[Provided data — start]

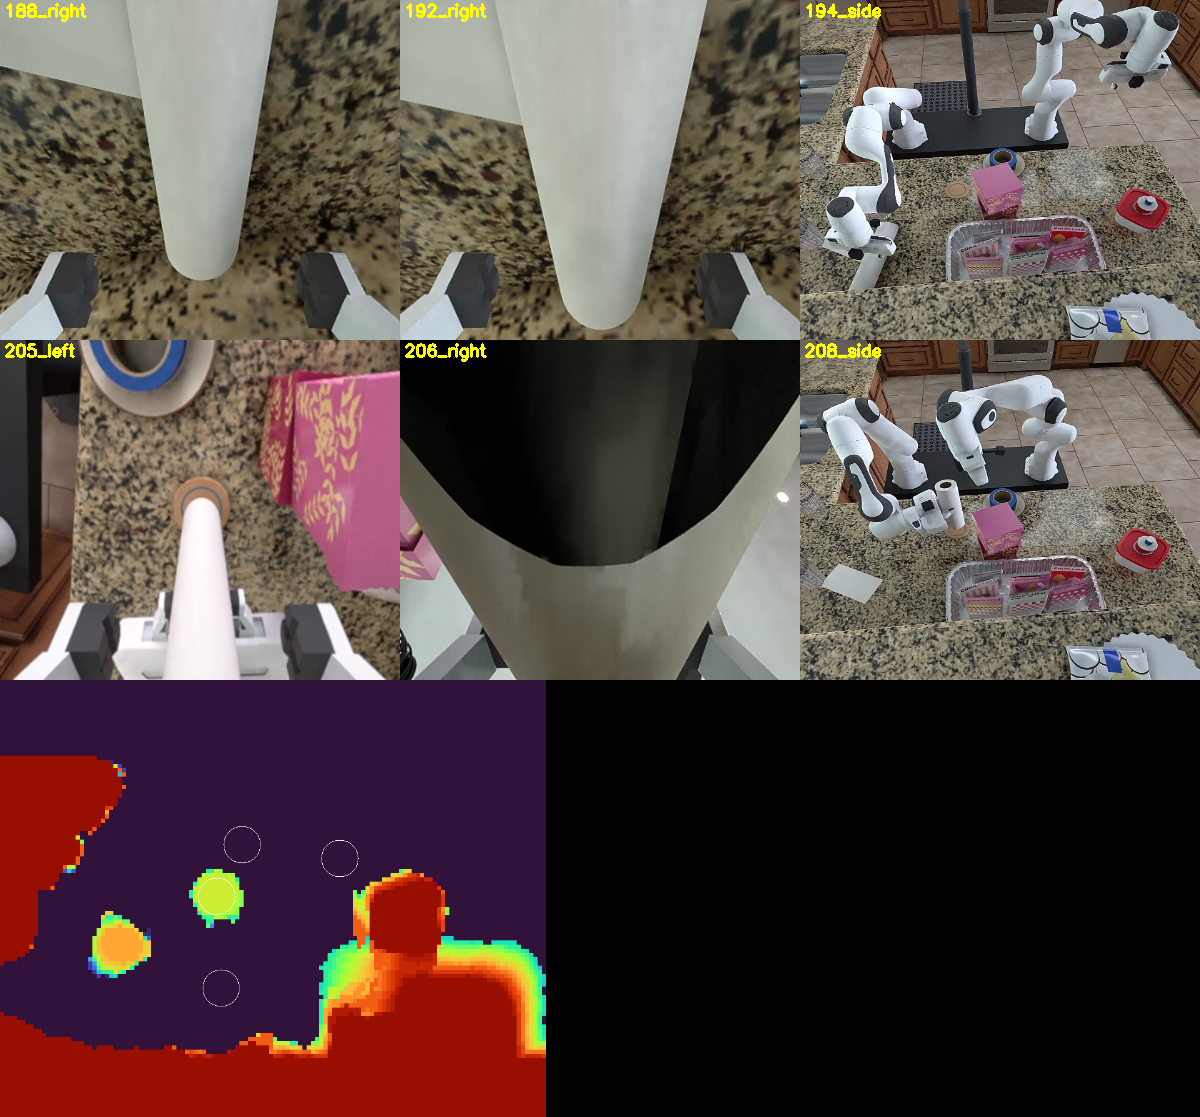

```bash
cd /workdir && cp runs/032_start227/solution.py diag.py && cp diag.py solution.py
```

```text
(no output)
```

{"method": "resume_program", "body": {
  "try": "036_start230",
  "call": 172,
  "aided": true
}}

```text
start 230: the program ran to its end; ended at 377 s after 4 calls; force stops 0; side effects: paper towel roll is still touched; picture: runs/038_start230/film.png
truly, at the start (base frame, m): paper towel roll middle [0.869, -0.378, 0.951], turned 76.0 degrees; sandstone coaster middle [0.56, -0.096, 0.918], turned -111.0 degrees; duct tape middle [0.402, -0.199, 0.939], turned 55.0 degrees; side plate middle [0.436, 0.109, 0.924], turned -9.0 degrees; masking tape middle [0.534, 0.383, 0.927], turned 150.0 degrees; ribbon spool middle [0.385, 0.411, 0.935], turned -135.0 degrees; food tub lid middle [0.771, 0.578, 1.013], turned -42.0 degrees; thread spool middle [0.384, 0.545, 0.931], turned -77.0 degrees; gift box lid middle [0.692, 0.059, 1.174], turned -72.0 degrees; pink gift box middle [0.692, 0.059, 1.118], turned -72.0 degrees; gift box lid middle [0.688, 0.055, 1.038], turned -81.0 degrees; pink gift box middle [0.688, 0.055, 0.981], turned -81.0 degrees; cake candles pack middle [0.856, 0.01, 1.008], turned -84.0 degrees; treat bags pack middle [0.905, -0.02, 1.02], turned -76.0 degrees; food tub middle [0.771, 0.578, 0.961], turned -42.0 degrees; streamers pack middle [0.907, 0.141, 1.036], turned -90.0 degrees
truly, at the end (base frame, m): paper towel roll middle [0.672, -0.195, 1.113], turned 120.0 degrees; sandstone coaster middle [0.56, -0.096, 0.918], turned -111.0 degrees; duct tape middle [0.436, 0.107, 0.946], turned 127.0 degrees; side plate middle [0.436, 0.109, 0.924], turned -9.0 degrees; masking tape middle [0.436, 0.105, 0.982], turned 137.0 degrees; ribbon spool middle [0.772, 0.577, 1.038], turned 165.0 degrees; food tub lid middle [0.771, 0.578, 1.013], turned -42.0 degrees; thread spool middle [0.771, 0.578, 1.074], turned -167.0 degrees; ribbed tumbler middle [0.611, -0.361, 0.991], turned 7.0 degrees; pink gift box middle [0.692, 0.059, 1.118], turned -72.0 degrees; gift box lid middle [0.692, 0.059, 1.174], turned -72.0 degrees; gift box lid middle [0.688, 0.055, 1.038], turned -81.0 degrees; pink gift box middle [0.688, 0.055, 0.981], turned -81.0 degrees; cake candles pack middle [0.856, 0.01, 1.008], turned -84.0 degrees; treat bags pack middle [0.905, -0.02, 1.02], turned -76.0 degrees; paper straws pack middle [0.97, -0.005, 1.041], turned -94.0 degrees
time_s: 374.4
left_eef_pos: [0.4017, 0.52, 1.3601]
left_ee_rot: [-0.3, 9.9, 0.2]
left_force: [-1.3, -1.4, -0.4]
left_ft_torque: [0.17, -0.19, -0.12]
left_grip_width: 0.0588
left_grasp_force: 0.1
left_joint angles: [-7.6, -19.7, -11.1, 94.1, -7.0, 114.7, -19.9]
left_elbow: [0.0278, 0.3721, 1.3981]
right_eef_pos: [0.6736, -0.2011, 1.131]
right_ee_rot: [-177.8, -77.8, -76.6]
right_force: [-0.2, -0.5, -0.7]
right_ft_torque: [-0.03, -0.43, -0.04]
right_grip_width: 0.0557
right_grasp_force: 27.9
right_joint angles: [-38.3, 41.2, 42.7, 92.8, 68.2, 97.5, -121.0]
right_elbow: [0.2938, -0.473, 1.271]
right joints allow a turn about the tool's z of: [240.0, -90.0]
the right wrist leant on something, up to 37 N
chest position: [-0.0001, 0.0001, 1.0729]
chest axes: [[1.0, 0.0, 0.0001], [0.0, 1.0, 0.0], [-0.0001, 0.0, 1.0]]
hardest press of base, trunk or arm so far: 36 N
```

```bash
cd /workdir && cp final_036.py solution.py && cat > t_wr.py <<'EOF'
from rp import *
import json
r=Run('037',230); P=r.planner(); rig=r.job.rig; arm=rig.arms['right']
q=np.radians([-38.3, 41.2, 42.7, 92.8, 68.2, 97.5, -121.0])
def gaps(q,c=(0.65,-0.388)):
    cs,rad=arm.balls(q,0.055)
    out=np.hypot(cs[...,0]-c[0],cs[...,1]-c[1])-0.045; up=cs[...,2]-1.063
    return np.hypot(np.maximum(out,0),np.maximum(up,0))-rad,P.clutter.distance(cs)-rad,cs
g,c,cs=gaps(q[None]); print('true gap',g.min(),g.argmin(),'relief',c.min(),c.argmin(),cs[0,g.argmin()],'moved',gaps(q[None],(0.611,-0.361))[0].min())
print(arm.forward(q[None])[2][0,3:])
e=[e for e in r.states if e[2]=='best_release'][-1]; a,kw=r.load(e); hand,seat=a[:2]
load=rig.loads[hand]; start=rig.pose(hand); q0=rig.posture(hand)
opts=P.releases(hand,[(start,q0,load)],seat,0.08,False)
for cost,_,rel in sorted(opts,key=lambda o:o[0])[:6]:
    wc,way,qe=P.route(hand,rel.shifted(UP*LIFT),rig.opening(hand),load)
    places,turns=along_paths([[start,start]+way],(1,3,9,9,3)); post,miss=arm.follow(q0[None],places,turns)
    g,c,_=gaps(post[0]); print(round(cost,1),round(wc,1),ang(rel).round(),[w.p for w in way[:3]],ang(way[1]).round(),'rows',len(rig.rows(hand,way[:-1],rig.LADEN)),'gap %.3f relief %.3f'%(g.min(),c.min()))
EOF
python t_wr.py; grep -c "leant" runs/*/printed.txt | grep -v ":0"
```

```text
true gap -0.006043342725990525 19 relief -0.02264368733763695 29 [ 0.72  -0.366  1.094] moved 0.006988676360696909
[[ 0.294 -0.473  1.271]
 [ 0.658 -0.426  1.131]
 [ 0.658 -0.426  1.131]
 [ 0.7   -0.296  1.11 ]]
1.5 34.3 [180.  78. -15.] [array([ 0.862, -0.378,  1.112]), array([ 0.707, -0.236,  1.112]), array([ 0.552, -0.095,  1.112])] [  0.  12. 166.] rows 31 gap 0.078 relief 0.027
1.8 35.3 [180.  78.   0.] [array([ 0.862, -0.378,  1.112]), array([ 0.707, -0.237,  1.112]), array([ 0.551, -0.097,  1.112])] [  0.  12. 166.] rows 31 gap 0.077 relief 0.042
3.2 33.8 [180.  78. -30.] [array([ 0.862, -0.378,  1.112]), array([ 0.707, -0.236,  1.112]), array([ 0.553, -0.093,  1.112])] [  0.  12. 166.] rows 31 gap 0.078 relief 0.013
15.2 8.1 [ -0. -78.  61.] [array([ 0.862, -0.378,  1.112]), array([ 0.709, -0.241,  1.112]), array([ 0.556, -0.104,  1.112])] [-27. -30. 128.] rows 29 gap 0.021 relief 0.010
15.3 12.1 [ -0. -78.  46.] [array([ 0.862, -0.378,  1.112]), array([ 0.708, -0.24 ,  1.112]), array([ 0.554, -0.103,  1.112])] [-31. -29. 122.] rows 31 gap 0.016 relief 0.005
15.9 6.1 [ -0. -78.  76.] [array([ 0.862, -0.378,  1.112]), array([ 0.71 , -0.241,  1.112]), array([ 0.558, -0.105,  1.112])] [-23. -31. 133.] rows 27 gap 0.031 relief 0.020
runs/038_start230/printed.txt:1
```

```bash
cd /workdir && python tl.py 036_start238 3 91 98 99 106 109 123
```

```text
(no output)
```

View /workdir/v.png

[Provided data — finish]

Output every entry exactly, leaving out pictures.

```bash
cd /workdir && cp runs/032_start227/solution.py diag.py && cp diag.py solution.py
```

```text
(no output)
```

{"method": "resume_program", "body": {
  "try": "036_start230",
  "call": 172,
  "aided": true
}}

```text
start 230: the program ran to its end; ended at 377 s after 4 calls; force stops 0; side effects: paper towel roll is still touched; picture: runs/038_start230/film.png
truly, at the start (base frame, m): paper towel roll middle [0.869, -0.378, 0.951], turned 76.0 degrees; sandstone coaster middle [0.56, -0.096, 0.918], turned -111.0 degrees; duct tape middle [0.402, -0.199, 0.939], turned 55.0 degrees; side plate middle [0.436, 0.109, 0.924], turned -9.0 degrees; masking tape middle [0.534, 0.383, 0.927], turned 150.0 degrees; ribbon spool middle [0.385, 0.411, 0.935], turned -135.0 degrees; food tub lid middle [0.771, 0.578, 1.013], turned -42.0 degrees; thread spool middle [0.384, 0.545, 0.931], turned -77.0 degrees; gift box lid middle [0.692, 0.059, 1.174], turned -72.0 degrees; pink gift box middle [0.692, 0.059, 1.118], turned -72.0 degrees; gift box lid middle [0.688, 0.055, 1.038], turned -81.0 degrees; pink gift box middle [0.688, 0.055, 0.981], turned -81.0 degrees; cake candles pack middle [0.856, 0.01, 1.008], turned -84.0 degrees; treat bags pack middle [0.905, -0.02, 1.02], turned -76.0 degrees; food tub middle [0.771, 0.578, 0.961], turned -42.0 degrees; streamers pack middle [0.907, 0.141, 1.036], turned -90.0 degrees
truly, at the end (base frame, m): paper towel roll middle [0.672, -0.195, 1.113], turned 120.0 degrees; sandstone coaster middle [0.56, -0.096, 0.918], turned -111.0 degrees; duct tape middle [0.436, 0.107, 0.946], turned 127.0 degrees; side plate middle [0.436, 0.109, 0.924], turned -9.0 degrees; masking tape middle [0.436, 0.105, 0.982], turned 137.0 degrees; ribbon spool middle [0.772, 0.577, 1.038], turned 165.0 degrees; food tub lid middle [0.771, 0.578, 1.013], turned -42.0 degrees; thread spool middle [0.771, 0.578, 1.074], turned -167.0 degrees; ribbed tumbler middle [0.611, -0.361, 0.991], turned 7.0 degrees; pink gift box middle [0.692, 0.059, 1.118], turned -72.0 degrees; gift box lid middle [0.692, 0.059, 1.174], turned -72.0 degrees; gift box lid middle [0.688, 0.055, 1.038], turned -81.0 degrees; pink gift box middle [0.688, 0.055, 0.981], turned -81.0 degrees; cake candles pack middle [0.856, 0.01, 1.008], turned -84.0 degrees; treat bags pack middle [0.905, -0.02, 1.02], turned -76.0 degrees; paper straws pack middle [0.97, -0.005, 1.041], turned -94.0 degrees
time_s: 374.4
left_eef_pos: [0.4017, 0.52, 1.3601]
left_ee_rot: [-0.3, 9.9, 0.2]
left_force: [-1.3, -1.4, -0.4]
left_ft_torque: [0.17, -0.19, -0.12]
left_grip_width: 0.0588
left_grasp_force: 0.1
left_joint angles: [-7.6, -19.7, -11.1, 94.1, -7.0, 114.7, -19.9]
left_elbow: [0.0278, 0.3721, 1.3981]
right_eef_pos: [0.6736, -0.2011, 1.131]
right_ee_rot: [-177.8, -77.8, -76.6]
right_force: [-0.2, -0.5, -0.7]
right_ft_torque: [-0.03, -0.43, -0.04]
right_grip_width: 0.0557
right_grasp_force: 27.9
right_joint angles: [-38.3, 41.2, 42.7, 92.8, 68.2, 97.5, -121.0]
right_elbow: [0.2938, -0.473, 1.271]
right joints allow a turn about the tool's z of: [240.0, -90.0]
the right wrist leant on something, up to 37 N
chest position: [-0.0001, 0.0001, 1.0729]
chest axes: [[1.0, 0.0, 0.0001], [0.0, 1.0, 0.0], [-0.0001, 0.0, 1.0]]
hardest press of base, trunk or arm so far: 36 N
```

```bash
cd /workdir && cp final_036.py solution.py && cat > t_wr.py <<'EOF'
from rp import *
import json
r=Run('037',230); P=r.planner(); rig=r.job.rig; arm=rig.arms['right']
q=np.radians([-38.3, 41.2, 42.7, 92.8, 68.2, 97.5, -121.0])
def gaps(q,c=(0.65,-0.388)):
    cs,rad=arm.balls(q,0.055)
    out=np.hypot(cs[...,0]-c[0],cs[...,1]-c[1])-0.045; up=cs[...,2]-1.063
    return np.hypot(np.maximum(out,0),np.maximum(up,0))-rad,P.clutter.distance(cs)-rad,cs
g,c,cs=gaps(q[None]); print('true gap',g.min(),g.argmin(),'relief',c.min(),c.argmin(),cs[0,g.argmin()],'moved',gaps(q[None],(0.611,-0.361))[0].min())
print(arm.forward(q[None])[2][0,3:])
e=[e for e in r.states if e[2]=='best_release'][-1]; a,kw=r.load(e); hand,seat=a[:2]
load=rig.loads[hand]; start=rig.pose(hand); q0=rig.posture(hand)
opts=P.releases(hand,[(start,q0,load)],seat,0.08,False)
for cost,_,rel in sorted(opts,key=lambda o:o[0])[:6]:
    wc,way,qe=P.route(hand,rel.shifted(UP*LIFT),rig.opening(hand),load)
    places,turns=along_paths([[start,start]+way],(1,3,9,9,3)); post,miss=arm.follow(q0[None],places,turns)
    g,c,_=gaps(post[0]); print(round(cost,1),round(wc,1),ang(rel).round(),[w.p for w in way[:3]],ang(way[1]).round(),'rows',len(rig.rows(hand,way[:-1],rig.LADEN)),'gap %.3f relief %.3f'%(g.min(),c.min()))
EOF
python t_wr.py; grep -c "leant" runs/*/printed.txt | grep -v ":0"
```

```text
true gap -0.006043342725990525 19 relief -0.02264368733763695 29 [ 0.72  -0.366  1.094] moved 0.006988676360696909
[[ 0.294 -0.473  1.271]
 [ 0.658 -0.426  1.131]
 [ 0.658 -0.426  1.131]
 [ 0.7   -0.296  1.11 ]]
1.5 34.3 [180.  78. -15.] [array([ 0.862, -0.378,  1.112]), array([ 0.707, -0.236,  1.112]), array([ 0.552, -0.095,  1.112])] [  0.  12. 166.] rows 31 gap 0.078 relief 0.027
1.8 35.3 [180.  78.   0.] [array([ 0.862, -0.378,  1.112]), array([ 0.707, -0.237,  1.112]), array([ 0.551, -0.097,  1.112])] [  0.  12. 166.] rows 31 gap 0.077 relief 0.042
3.2 33.8 [180.  78. -30.] [array([ 0.862, -0.378,  1.112]), array([ 0.707, -0.236,  1.112]), array([ 0.553, -0.093,  1.112])] [  0.  12. 166.] rows 31 gap 0.078 relief 0.013
15.2 8.1 [ -0. -78.  61.] [array([ 0.862, -0.378,  1.112]), array([ 0.709, -0.241,  1.112]), array([ 0.556, -0.104,  1.112])] [-27. -30. 128.] rows 29 gap 0.021 relief 0.010
15.3 12.1 [ -0. -78.  46.] [array([ 0.862, -0.378,  1.112]), array([ 0.708, -0.24 ,  1.112]), array([ 0.554, -0.103,  1.112])] [-31. -29. 122.] rows 31 gap 0.016 relief 0.005
15.9 6.1 [ -0. -78.  76.] [array([ 0.862, -0.378,  1.112]), array([ 0.71 , -0.241,  1.112]), array([ 0.558, -0.105,  1.112])] [-23. -31. 133.] rows 27 gap 0.031 relief 0.020
runs/038_start230/printed.txt:1
```

```bash
cd /workdir && python tl.py 036_start238 3 91 98 99 106 109 123
```

```text
(no output)
```

View /workdir/v.png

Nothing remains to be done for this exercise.